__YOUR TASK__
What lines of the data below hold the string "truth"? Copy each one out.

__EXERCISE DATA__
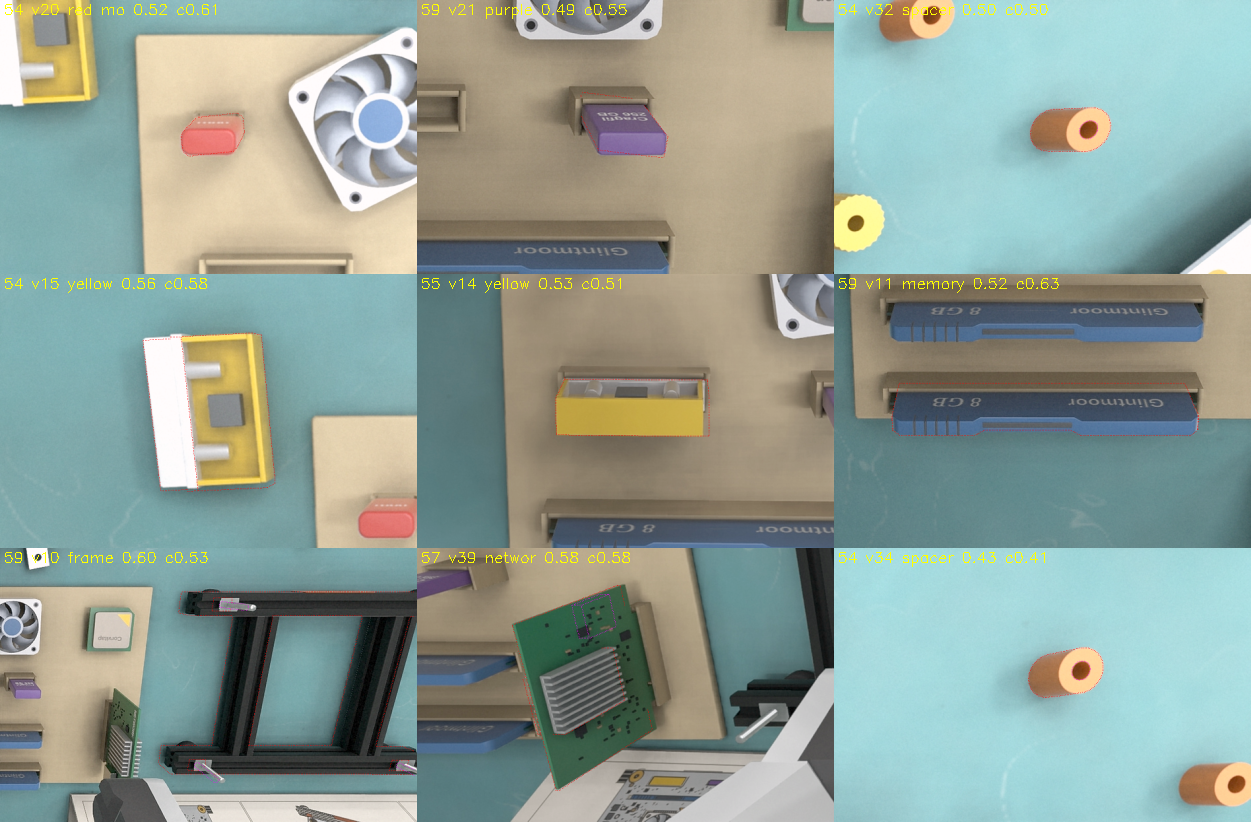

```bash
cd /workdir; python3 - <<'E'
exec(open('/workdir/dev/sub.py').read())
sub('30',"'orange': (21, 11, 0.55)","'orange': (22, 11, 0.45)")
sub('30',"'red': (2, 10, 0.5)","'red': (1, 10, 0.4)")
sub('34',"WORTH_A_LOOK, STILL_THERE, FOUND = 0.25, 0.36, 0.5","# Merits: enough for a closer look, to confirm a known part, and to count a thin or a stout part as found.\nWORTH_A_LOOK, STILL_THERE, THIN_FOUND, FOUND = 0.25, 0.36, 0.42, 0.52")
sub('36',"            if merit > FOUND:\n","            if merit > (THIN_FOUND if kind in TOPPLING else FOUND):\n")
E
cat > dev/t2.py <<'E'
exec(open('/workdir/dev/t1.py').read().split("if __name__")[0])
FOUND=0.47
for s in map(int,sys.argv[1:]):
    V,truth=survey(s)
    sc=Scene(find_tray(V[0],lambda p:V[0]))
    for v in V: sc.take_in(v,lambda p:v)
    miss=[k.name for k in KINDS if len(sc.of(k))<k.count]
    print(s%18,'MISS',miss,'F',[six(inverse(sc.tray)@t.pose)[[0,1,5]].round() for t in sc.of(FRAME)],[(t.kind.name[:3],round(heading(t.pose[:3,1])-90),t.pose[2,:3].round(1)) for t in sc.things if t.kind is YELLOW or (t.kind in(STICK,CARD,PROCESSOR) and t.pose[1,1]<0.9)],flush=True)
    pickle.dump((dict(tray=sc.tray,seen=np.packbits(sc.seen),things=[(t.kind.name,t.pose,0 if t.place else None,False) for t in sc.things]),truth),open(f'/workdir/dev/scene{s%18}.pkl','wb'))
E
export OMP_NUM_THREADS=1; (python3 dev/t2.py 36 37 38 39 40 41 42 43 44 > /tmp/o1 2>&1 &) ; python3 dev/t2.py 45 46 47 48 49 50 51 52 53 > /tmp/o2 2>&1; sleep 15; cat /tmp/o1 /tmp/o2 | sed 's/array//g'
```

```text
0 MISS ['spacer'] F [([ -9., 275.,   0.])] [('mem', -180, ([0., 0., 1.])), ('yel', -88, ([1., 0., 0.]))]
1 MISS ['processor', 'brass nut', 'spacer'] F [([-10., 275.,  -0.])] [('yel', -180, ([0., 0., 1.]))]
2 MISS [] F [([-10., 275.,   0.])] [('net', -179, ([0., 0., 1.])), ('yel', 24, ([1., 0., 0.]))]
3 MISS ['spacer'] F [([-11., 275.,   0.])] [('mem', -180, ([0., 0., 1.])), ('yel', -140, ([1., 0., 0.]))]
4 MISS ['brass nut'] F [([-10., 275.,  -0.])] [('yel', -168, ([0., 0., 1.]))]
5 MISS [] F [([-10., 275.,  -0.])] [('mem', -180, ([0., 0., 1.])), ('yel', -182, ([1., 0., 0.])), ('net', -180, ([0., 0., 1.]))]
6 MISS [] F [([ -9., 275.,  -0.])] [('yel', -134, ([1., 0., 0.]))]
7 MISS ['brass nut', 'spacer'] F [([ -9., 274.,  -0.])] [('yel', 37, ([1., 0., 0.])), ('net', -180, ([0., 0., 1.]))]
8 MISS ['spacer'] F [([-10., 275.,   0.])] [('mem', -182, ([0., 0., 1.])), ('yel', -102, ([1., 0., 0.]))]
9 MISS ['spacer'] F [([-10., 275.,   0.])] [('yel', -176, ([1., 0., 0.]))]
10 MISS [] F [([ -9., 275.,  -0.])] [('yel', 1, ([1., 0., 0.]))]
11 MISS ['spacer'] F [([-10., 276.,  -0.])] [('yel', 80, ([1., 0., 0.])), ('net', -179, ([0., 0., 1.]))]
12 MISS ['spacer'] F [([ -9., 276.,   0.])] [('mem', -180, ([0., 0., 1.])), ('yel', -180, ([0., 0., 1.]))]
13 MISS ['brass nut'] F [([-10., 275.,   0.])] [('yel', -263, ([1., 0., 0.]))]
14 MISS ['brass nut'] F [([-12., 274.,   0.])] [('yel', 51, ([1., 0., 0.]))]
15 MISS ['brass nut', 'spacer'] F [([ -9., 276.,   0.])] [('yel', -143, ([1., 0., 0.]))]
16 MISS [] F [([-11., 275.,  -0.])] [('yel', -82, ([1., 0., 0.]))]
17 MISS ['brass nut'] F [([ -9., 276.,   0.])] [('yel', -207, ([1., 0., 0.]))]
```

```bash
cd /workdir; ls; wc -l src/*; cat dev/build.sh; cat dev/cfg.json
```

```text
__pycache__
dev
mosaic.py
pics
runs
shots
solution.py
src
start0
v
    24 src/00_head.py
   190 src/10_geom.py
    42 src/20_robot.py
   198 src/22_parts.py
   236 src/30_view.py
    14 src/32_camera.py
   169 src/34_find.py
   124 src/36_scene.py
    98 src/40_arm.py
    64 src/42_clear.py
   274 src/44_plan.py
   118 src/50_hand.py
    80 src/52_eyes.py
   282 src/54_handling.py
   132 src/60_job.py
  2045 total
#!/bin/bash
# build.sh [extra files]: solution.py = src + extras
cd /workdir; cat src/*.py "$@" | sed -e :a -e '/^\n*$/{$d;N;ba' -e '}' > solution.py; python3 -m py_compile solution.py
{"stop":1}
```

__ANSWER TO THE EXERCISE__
    V,truth=survey(s)
    pickle.dump((dict(tray=sc.tray,seen=np.packbits(sc.seen),things=[(t.kind.name,t.pose,0 if t.place else None,False) for t in sc.things]),truth),open(f'/workdir/dev/scene{s%18}.pkl','wb'))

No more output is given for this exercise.